Workers’ Comp & Human Rights: Challenges on a Grand Scale

 

Workers’ Comp & Human Rights: Challenges on a Grand Scale

A challenge may be made through the human rights process on fundamental issues within the operating statute of workers’ compensation schemes.

Such a case may raise matters “such as systemic problems, policies, or considerations unrelated to the implementation of the program that differentiate based on Code grounds”:  1

Of course, as the Tribunal has recognized in other cases, discrimination in government and other benefit programs may be found in other ways such as policies, systemic practices, or considerations based on prohibited grounds irrelevant to the decision being made.

In this instance, the Tribunal found that the issue was not a review of the merits of a particular medical or related benefits issue, but rather was a request to review the scheme of the workers’ compensation statute on a grand scale. It decided that it did have jurisdiction:

The applicant alleges that the statutory scheme for WSIB benefits is discriminatory on the basis of disability. The provision of WSIB benefits is a service, and there is no suggestion that judicial immunity could apply in these circumstances. This is evidently not an attempt to simply appeal a particular WSIB decision as it challenges the statutory scheme itself. Accordingly, the Tribunal has jurisdiction over this application.

Challenging the Statute, not the Merits

Seberras v Workplace Safety and Insurance Board involved an assertion that the employee had been unfairly discriminated due to the standard then required in the workers’ compensation statute dealing with work related emotional distress.

The substantive decision holding that the legislation was offside the Charter was, as a parenthetical note, eventually made by the Appeals Tribunal under the workers’ compensation regime. This resulted in significant changes for the test required for emotional distress related workers’ comp benefits in Ontario and other jurisdictions. Ontario’s law, at the outset of the challenge, required acute emotional distress from a workplace event. The example often given for such a claim was a worker witnessing a colleague’s death in the workplace.

The applicant had been denied benefits under the WSIA and then complained under the Human Rights Code. This was met with a summary dismissal motion from the employer, arguing lack of jurisdiction of the human rights board.
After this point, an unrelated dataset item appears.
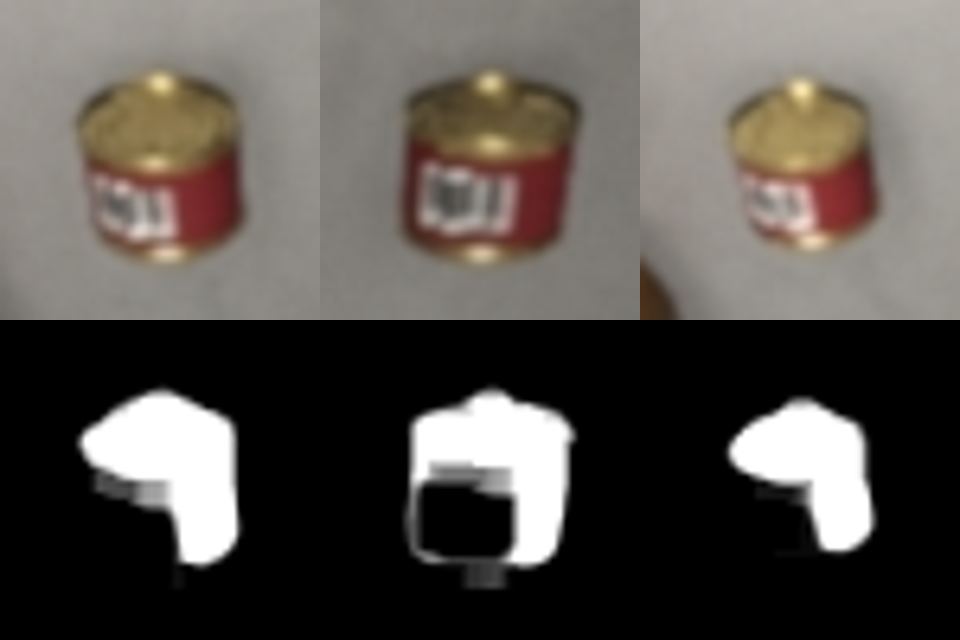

A three person panel was appointed to hear this issue. As to the jurisdiction issue, the applicant argued that it was the wording of the legislation that was attacked as discriminatory, not the decision itself, which caused the respondents to admit that the Tribunal had jurisdiction.

This admission was, as the Tribunal noted, not sufficient, to give it jurisdiction that it did not have. To this issue, the Tribunal summarized the law as follows:

The Tribunal has jurisdiction over an Application alleging that the denial of WSIB or other statutory financial benefits violates the Code, even if this was done by decision. The provision of such benefits is a “service” under s. 1 of the Code.

The Tribunal does not have jurisdiction over an Application against a neutral third party deciding a dispute between others when the doctrine of judicial immunity applies.

The Tribunal is not precluded from hearing this Application on the basis that the WSIB and WSIAT have exclusive jurisdiction.

This Tribunal does not have the power to review decisions under benefit programs, including those based on disability, to determine if they are correct under the legislation, regulations, or policies governing the program. An Application related to a denial of benefits should be dismissed if there is not an allegation of discrimination under the Code. A Code application alleging merely that a decision-maker misapplied the rules of a program or misinterpreted medical documentation cannot be reasonably considered to amount to a Code violation and has no reasonable prospect of success. In addition, under s. 45.1 of the Code, the Tribunal cannot reevaluate the substantive or procedural correctness of a decision under another statutory scheme.

The Tribunal concluded that it has jurisdiction to hear a complaint which challenged the validity of the statutory provisions, even following a decision made by the workers’ compensation board:

The Tribunal has jurisdiction to hear an Application alleging discriminatory benefit provisions, even when the benefits are provided through a decision made under a statutory scheme.  We do not agree with the conclusion that an Application is not “in respect of services” when it relates to a matter that has been determined through a decision made pursuant to statute where there is a system of internal appeals.

The Tribunal noted that it would not, however, be in a position to review the merits of a prior workers’ compensation decision on the issue of a specific determination of entitlement to benefits.

This was academic, as the hearing was adjourned to allow for the workers’ compensation process, which later agreed with the submission of the worker.